The Spectacular Too Big Failure of Dodd-Frank

Quick-to-fix regulation often creates unintended consequences
Dodd-Frank ultimately destroyed the community bank
Consumers lost choice and completion, although farmers were hurt most

By Edward Morrissey

February 12, 2015

Not much unites the activist Left and activist Right, and not much ever has. After the near-collapse of the fiscal sector in 2008, though, populist movements on both sides found momentum in opposition to government bailouts of private-sector firms, especially in the financial industry.

“Too big to fail” became a mantra used to leverage massive taxpayer bailouts of financial institutions. Those bailouts enraged conservatives who believed that government had largely created the “too big to fail” players that needed rescuing from bad government policy. At the same time, progressives angrily denounced the parachutes provided to Wall Street fat cats while ordinary Americans suffered through a period of tight lending and a poor economy — especially in the labor markets.

By the time 2010 rolled around, the two sides could agree on one thing: changes were necessary to unwind “too big to fail.” Conservatives wanted to push government out of lending and finance through tax and regulatory reforms that would end rent-seeking behaviors that perpetuated it. Progressives wanted more regulation and government intervention to force the industry to behave better.

Since Democrats controlled Congress and the White House in the spring and summer of 2010, they chose the progressive policy.

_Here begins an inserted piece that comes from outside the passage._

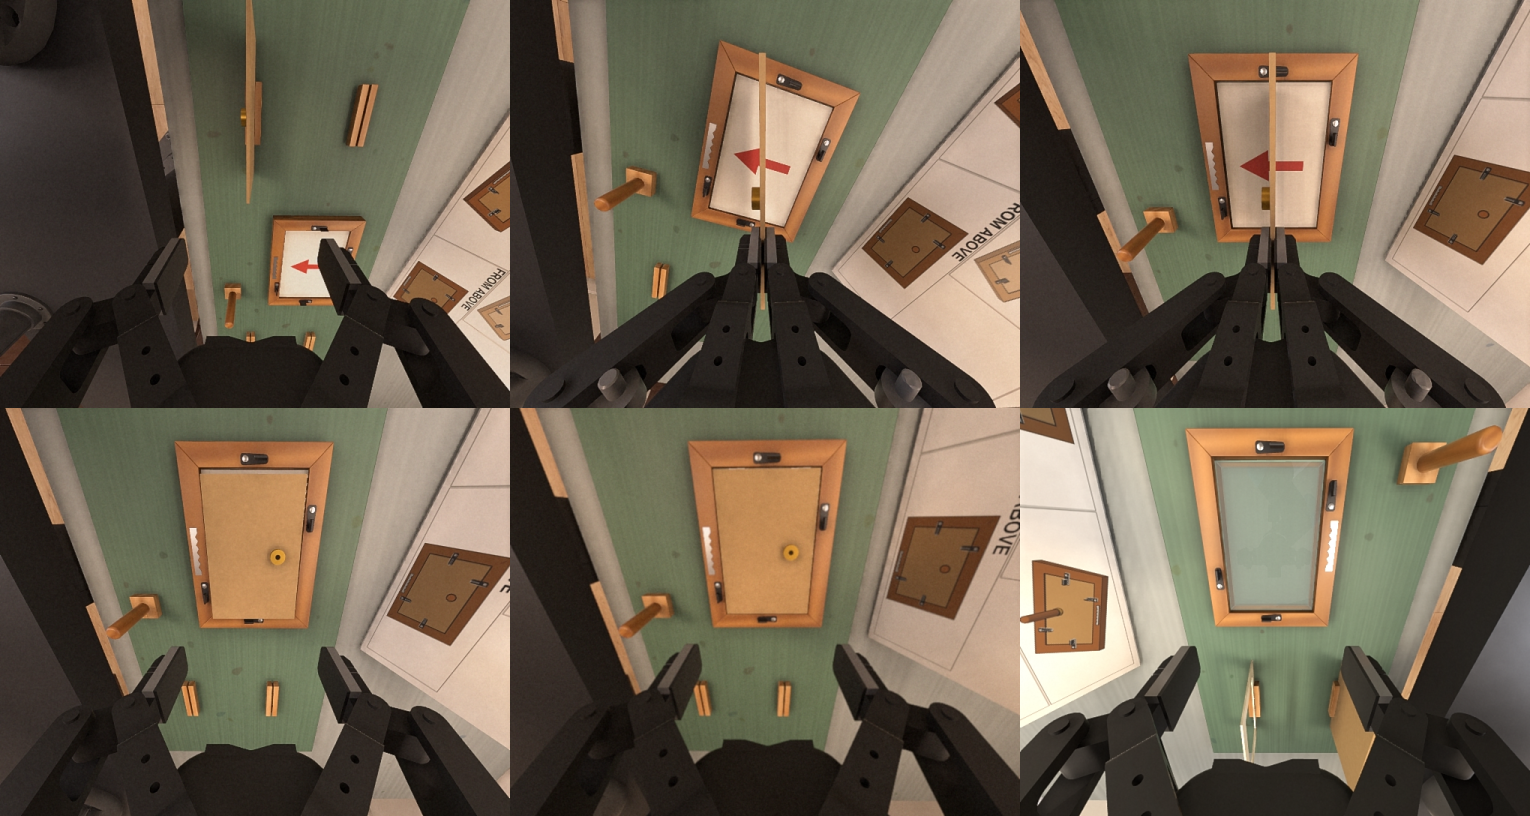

Congress passed and President Barack Obama signed the Dodd–Frank Wall Street Reform and Consumer Protection Act in July of that year – not long after passing the progressive Affordable Care Act that created massive government intervention in the health-insurance industry.

For the past eighteen months, the news media has focused on the failures and incompetence of the Obama administration in the ACA’s rollout and infrastructure. The impact of Dodd-Frank has largely been ignored, until now. According to a new study by the Harvard Kennedy School of Business, the attempt to end Too Big to Fail backfired – in a big way.

One problem that led to TBTF was industry consolidation, which had been steadily reducing the number of smaller community banks that made lending much more accessible to small business owners, farmers, and middle and working-class families. Over the past twenty years, the share of US lending handled by community banks has fallen by half, from 41 percent to 22 percent, while the share handled by large banks more than doubled from 17 percent to 41 percent.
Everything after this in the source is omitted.